Islam telah mengatur semua aspek kehidupan salah satunya bagi seorang muslim untuk menunaikan kewajibanya yakni mengeluarkan Zakat Fitrah, Infak maupun Sedekah serta juga memerintahkan kepada orang kaya atau orang yang memiliki kelebihan harta untuk mengeluarkan Zakat harta seperti zakat penghasilan, zakat profesi dan juga zakat dari harta yang di simpan jika sudah memenuhi hisab dan haulnya.
Karena berzakat termasuk salah satu rukun Islam setelah Syahadat, Sholat, dan puasa. Hal ini telah diketahui bersama sebagaimana ditegaskan oleh sabda Rasul dalam hadits yang artinya: “Islam dibangun diatas lima hal: Kesaksian kesungguhan tiada Tuhan selain Allah dan sesungguhnya Muhammad utusan Allah, Melaksanakan Sholat, Membayar zakat, Haji dan Puasa Ramadhan.” (HR Bukhari Muslim).
Hanya dengan cara pandang agama, manusia akan percaya bahwa sesungguhnya kekayaan tidak selalu berwujud harta benda. Kekayaan yang sebenarnya tidak selalu diukur dengan besarnya angka-angka materi. Keluasan hati saat seorang hamba mampu menekan hawa nafsunya, bersikap menerima dan mensyukuri apa yang ada justru Rasulullah Shallallahu ‘alaihi wa sallam nyatakan sebagai kekayaan yang sebenarnya. Dari Abu Hurairah, Nabi bersabda, “Kekayaan bukanlah banyak harta benda, akan tetapi kekayaan adalah kekayaan hati.” (Hadis riwayat Bukhari Muslim).
Oleh karena itu kekayaan sesungguhnya adalah kekayaan jiwa. Orang yang merasa cukup dengan pemberian Allah, tidak terlalu berambisi untuk menambah hartanya dan terus-menerus mencarinya, maka berarti ia orang yang kaya. Pada hakikatnya orang kaya adalah orang yang senantiasa berbagai kepada sesama serta member kepada mereka yang membutuhkan dimana dalam sebahagian harta yang kita miliki merupakan hak atas orang lain sehingga Islam menganjurkan bagi ummat muslim yang berkelebihan harta untuk mengeluarkan Zakatnya 2,5%, Infak maupun sedekah yang dapat disalurkan melalui Lembaga-lembaga Amil Zakat Infak Sedekah seperti Lazis Muhammadiyah, Dompet Dhuafa, BAZNAS dan lain-lain yang telah mendapat Izin dari Pemerintah.
Miskin Dalam Islam
Mendengar kata miskin semua
orang pasti akan beranggapan sama bahwa kemiskinan adalah status sosial yang
tidak diinginkan oleh setiap masyarakat, kemiskinan menjadi momok menakutkan
bagi setiap manusia hidup karena takut akan tidak terpenuhinya segala macam
kebutuhan dalam hidupnya.
Berdasarkan data
Badan Pusat Statistik (BPS) jumlah penduduk miskin di Indonesia pada 2019 mencapai
25,14 juta jiwa atau sekitar 9,82% dari total penduduk. Hal ini merupakan PR
buat pemerintah untuk terus berupaya menurunkan angka kemiskinan tersebut.

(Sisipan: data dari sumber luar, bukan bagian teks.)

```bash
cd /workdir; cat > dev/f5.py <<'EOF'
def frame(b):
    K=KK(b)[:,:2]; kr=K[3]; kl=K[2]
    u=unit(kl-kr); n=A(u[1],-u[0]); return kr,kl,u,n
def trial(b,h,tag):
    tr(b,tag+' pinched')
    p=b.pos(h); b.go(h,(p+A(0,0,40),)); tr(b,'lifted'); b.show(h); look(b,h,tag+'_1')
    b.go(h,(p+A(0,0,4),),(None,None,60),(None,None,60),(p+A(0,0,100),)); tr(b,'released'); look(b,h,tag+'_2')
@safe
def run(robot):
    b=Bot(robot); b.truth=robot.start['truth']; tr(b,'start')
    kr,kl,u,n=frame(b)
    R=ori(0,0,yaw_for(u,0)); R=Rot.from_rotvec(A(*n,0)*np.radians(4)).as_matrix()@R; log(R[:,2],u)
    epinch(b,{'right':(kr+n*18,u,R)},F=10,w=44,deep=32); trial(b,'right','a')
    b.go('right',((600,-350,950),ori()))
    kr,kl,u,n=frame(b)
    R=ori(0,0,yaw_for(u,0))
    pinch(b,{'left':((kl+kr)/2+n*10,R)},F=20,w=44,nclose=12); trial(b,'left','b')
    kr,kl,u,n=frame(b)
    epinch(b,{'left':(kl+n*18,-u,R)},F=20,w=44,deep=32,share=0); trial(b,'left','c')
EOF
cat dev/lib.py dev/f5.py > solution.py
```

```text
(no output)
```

Betapa hebat dan indahnya ajaran Islam. Sejauh mereka umat Islam yang benar-benar teguh imannya, kemiskinan tidak akan membawa mereka pada perilaku hina dengan meminta-minta kepada manusia.
Kemiskinan dalam Islam bukanlah hal hina. Oleh karena itu, mari kuatkan kepedulian kita terhadap sesama, terutama terhadap hamba-hamba Allah yang diuji dengan kemiskinan. Kita jangan sampai tertipu merasa diri lebih disayang Allah hanya karena segala benda kita punya. Andai pun itu ada dalam genggaman kita, membantu mereka adalah langkah cerdas untuk selamat dunia-akhirat. Karena Kemiskinan dan kekayaan hanyalah ujian. Kaya atau miskin bukan urusan mulia atau hina. Kekayaan bisa berarti siksaan, sedangkan kemiskinan bisa jadi karunia.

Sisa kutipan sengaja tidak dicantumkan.